Progressives are hot to see the 421-a tax abatement, which encourages developers to build more affordable housing by reducing their property-tax liability, die when it expires next month. But if the Legislature doesn’t pass a replacement, it’s a clear loss for New York City.
A new analysis by the Citizens Budget Commission confirms those losses include:
- Less rental housing construction.
Supposedly pro-tenant activists and lawmakers won’t admit that, absent some incentive like 421-a, developers will stop building residential units (except luxury ones) because the default tax rate for new construction is prohibitively high.
They also claim that ending the abatement will free up $1.8 billion in tax revenues. The CBC points out that not only are they wrong, but that much current revenue wouldn’t exist without 421-a.
Existing projects will still benefit from the abatements granted before 421-a lapsed, so the city will “lose” only about $100 million per year through Fiscal Year 2029 if the program’s not renewed; not until FY 2043 will even $1 billion of the now-foregone revenue be returned to the tax rolls.
Meanwhile, CBC reports, most development that occurs thanks to 421-a wouldn’t happen.
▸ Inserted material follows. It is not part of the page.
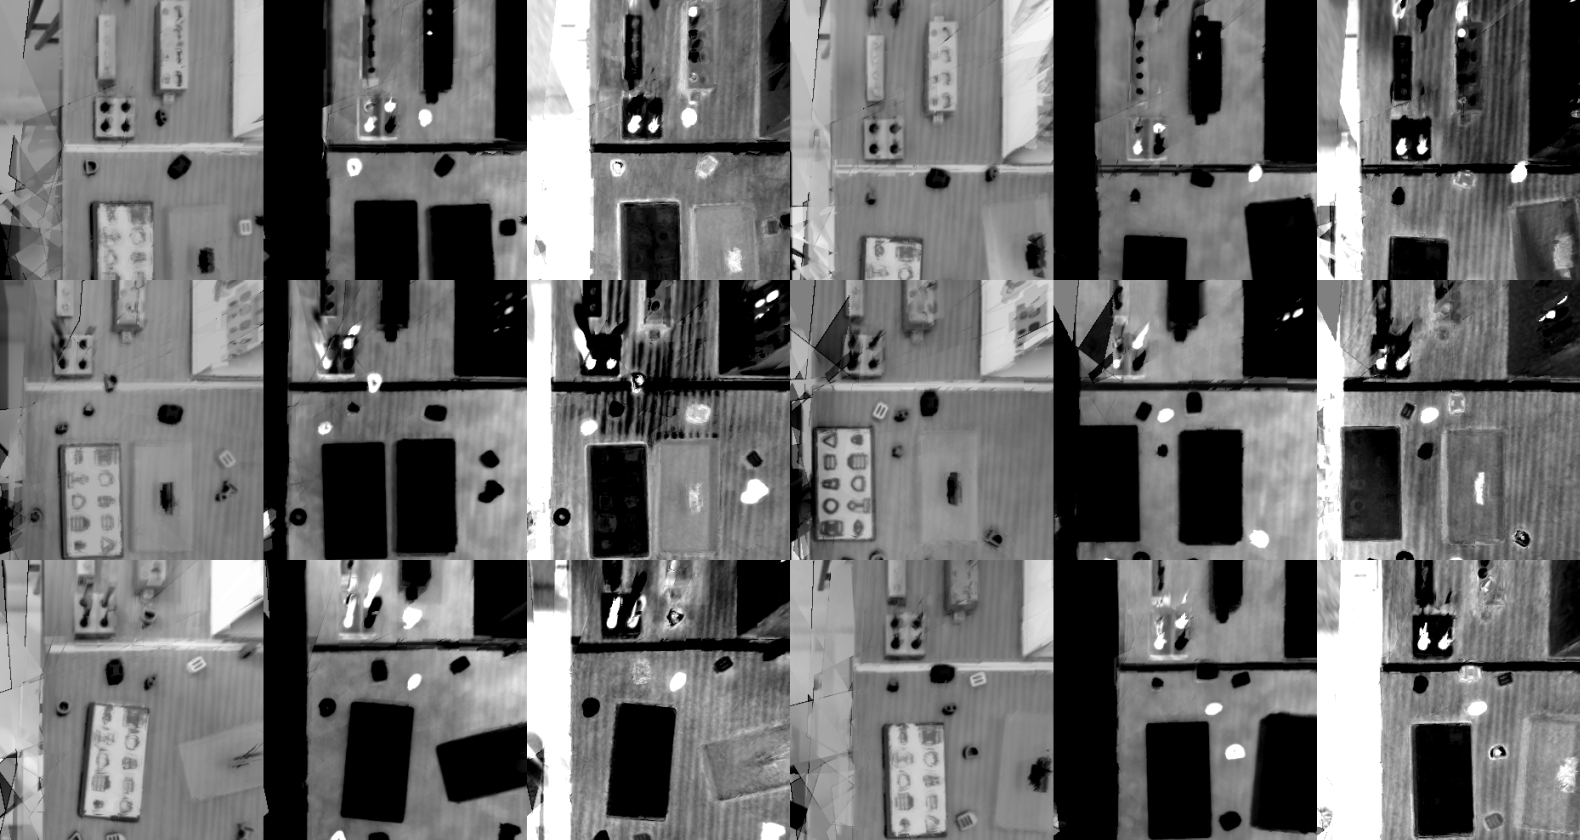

That means the city loses out on the tax take such projects would generate after the abatements expire — as well as on the new housing (both market-rate and affordable) constructed.
So the budget watchdog urges both renewing or replacing 421-a and a broader package of policies to boost housing production, such as reducing construction and operating costs, increasing as-of-right zoning capacity and reforming the property-tax code.
A sane city tax code wouldn’t make it impossibly expensive to build new non-luxury housing; 421-a is a patch that allows enough construction to prevent Gotham from losing ground. Fixing the entire property-tax code won’t happen this year (or maybe ever); if the Legislature doesn’t replace the abatement now, it’s dooming New York to housing decay.